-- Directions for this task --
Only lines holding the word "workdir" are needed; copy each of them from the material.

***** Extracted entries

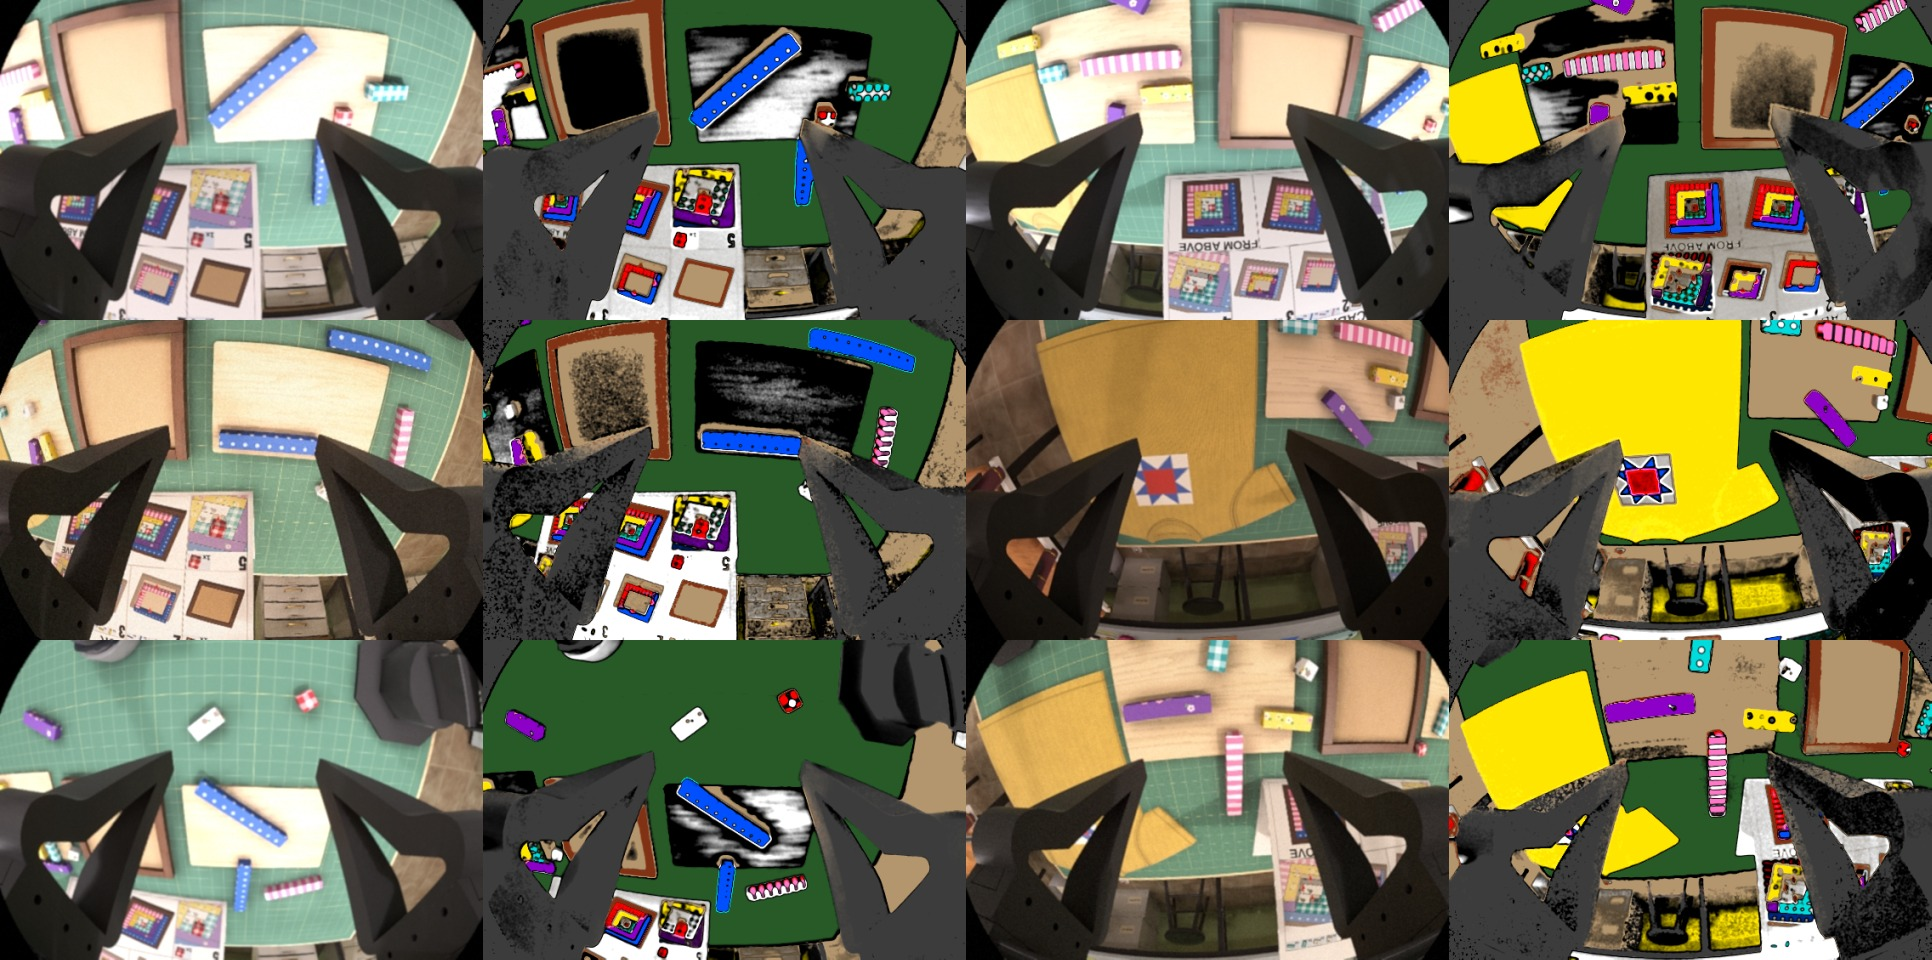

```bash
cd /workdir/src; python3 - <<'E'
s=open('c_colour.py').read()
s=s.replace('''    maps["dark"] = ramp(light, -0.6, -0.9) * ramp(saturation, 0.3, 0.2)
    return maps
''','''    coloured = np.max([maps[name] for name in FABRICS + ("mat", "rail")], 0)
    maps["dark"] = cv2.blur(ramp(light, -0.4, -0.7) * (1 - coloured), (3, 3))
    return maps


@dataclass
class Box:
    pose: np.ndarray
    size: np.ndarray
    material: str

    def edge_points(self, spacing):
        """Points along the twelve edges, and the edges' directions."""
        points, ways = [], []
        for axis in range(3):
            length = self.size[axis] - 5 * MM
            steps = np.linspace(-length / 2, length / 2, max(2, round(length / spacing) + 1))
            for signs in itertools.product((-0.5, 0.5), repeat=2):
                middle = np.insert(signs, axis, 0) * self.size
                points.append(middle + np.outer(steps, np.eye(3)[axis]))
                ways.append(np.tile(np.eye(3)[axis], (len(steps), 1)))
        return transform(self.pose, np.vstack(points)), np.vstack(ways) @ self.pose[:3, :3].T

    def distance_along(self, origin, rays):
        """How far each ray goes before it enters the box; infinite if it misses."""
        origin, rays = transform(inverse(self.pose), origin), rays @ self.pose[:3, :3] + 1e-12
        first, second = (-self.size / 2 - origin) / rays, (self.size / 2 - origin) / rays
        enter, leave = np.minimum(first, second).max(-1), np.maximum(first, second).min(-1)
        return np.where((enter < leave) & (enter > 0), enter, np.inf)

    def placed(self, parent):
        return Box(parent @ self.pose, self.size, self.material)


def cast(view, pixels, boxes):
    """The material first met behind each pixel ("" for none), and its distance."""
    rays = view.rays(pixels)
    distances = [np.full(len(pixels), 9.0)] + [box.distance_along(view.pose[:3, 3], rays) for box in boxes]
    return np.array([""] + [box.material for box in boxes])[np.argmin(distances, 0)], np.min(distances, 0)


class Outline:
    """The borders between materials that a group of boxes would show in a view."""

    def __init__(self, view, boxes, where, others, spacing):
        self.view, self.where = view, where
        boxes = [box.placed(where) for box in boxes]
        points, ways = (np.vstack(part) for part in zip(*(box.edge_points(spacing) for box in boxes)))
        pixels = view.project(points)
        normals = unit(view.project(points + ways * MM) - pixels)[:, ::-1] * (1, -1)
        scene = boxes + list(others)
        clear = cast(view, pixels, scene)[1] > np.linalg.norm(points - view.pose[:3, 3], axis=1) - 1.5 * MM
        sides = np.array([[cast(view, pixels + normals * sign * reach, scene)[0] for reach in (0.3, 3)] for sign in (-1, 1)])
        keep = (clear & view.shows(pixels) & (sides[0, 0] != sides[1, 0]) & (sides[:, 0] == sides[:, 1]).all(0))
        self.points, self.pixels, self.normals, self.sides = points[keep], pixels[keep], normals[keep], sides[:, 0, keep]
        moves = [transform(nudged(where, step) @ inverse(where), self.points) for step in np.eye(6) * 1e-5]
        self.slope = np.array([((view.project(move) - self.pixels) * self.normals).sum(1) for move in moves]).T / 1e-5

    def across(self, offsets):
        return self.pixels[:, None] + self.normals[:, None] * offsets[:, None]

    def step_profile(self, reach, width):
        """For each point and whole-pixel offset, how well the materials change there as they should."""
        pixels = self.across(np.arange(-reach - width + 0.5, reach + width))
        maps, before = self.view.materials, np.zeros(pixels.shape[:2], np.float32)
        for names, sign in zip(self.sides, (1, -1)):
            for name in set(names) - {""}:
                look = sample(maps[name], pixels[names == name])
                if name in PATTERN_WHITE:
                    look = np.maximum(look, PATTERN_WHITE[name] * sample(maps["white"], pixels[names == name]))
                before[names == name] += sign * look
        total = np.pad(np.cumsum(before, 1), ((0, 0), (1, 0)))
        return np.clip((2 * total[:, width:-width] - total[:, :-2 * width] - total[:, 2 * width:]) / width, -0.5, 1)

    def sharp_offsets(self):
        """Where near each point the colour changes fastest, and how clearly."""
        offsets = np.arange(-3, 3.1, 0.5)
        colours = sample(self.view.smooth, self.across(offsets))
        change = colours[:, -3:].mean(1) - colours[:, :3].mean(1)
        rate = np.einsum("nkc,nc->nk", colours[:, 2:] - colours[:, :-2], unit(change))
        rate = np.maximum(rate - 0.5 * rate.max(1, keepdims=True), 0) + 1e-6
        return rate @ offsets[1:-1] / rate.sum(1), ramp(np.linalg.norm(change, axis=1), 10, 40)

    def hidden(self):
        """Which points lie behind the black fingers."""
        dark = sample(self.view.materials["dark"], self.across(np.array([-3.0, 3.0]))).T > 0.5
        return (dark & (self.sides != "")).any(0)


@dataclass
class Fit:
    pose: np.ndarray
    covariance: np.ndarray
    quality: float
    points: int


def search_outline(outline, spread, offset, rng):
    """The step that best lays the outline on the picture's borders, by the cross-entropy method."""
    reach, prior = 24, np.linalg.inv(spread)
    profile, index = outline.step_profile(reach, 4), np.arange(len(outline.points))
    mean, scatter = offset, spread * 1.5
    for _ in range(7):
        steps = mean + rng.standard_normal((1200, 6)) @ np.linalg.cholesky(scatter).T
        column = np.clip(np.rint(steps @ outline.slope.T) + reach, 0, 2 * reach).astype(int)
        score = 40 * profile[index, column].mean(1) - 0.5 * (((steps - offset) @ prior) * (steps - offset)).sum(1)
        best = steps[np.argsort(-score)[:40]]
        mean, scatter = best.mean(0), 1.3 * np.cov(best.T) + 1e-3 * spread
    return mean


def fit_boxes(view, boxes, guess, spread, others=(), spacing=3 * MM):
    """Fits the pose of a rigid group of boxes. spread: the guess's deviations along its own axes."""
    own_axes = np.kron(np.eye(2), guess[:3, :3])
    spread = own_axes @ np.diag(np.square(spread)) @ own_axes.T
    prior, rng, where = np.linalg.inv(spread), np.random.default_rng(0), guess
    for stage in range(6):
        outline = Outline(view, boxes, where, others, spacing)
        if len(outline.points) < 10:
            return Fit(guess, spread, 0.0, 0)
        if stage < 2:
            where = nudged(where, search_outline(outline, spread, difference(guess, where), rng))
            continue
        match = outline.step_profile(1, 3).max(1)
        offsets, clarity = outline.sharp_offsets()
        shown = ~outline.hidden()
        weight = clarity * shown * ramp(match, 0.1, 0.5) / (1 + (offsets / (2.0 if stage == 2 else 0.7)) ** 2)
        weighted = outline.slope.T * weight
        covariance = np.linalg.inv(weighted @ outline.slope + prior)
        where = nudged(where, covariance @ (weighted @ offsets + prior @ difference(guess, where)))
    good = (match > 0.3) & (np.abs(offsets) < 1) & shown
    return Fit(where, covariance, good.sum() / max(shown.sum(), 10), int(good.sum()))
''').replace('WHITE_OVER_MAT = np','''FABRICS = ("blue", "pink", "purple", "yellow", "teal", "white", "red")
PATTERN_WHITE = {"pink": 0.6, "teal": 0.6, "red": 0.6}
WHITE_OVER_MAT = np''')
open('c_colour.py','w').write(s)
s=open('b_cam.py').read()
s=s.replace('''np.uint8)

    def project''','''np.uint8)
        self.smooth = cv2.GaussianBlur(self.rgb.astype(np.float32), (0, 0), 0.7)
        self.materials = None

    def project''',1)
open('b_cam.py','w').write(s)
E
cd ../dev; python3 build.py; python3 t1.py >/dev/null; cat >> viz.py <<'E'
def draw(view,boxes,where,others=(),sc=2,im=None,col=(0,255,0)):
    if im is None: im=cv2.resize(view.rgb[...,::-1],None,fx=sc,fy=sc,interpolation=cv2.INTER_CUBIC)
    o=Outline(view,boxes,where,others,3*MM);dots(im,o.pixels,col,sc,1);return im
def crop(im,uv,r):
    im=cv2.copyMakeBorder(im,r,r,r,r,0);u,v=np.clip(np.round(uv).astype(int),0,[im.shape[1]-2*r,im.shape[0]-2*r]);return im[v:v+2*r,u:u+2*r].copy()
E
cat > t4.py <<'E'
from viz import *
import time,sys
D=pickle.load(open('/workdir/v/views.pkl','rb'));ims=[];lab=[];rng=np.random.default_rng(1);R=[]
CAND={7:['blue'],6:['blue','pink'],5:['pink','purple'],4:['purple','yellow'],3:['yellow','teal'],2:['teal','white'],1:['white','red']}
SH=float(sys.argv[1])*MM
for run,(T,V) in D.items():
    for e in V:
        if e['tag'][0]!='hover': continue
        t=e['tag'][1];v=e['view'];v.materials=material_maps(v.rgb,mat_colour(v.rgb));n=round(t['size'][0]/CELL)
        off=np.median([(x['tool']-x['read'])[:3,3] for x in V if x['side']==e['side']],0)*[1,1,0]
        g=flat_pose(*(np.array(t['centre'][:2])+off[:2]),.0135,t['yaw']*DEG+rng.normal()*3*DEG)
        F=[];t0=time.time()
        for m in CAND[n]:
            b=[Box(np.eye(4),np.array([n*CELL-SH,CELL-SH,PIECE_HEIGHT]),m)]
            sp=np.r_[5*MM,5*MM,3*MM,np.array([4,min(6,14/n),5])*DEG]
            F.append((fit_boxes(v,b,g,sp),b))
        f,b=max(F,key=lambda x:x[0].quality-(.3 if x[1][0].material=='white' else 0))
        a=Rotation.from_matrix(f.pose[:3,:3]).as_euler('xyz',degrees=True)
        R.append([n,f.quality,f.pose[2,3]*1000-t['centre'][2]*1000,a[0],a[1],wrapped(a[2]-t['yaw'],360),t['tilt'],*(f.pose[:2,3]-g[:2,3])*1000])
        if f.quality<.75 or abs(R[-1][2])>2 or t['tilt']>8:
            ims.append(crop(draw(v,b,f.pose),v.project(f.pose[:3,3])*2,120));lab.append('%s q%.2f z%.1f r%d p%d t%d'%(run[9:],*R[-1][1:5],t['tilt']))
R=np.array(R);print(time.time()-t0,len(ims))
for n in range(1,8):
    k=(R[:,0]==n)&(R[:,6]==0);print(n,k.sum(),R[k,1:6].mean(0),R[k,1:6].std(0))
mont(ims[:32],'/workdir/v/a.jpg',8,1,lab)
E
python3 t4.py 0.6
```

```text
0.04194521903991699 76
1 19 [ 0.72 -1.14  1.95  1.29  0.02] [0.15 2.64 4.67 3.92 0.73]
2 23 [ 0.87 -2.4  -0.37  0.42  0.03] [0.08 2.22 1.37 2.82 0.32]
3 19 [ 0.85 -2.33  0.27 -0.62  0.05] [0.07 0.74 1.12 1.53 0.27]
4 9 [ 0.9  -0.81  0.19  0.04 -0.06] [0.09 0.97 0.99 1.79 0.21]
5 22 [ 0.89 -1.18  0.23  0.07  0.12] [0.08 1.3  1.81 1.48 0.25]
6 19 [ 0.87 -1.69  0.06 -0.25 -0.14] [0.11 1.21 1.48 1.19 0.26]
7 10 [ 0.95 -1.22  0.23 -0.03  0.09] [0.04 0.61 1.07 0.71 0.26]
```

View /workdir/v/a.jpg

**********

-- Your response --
cd /workdir/src; python3 - <<'E'
D=pickle.load(open('/workdir/v/views.pkl','rb'));ims=[];lab=[];rng=np.random.default_rng(1);R=[]
mont(ims[:32],'/workdir/v/a.jpg',8,1,lab)
View /workdir/v/a.jpg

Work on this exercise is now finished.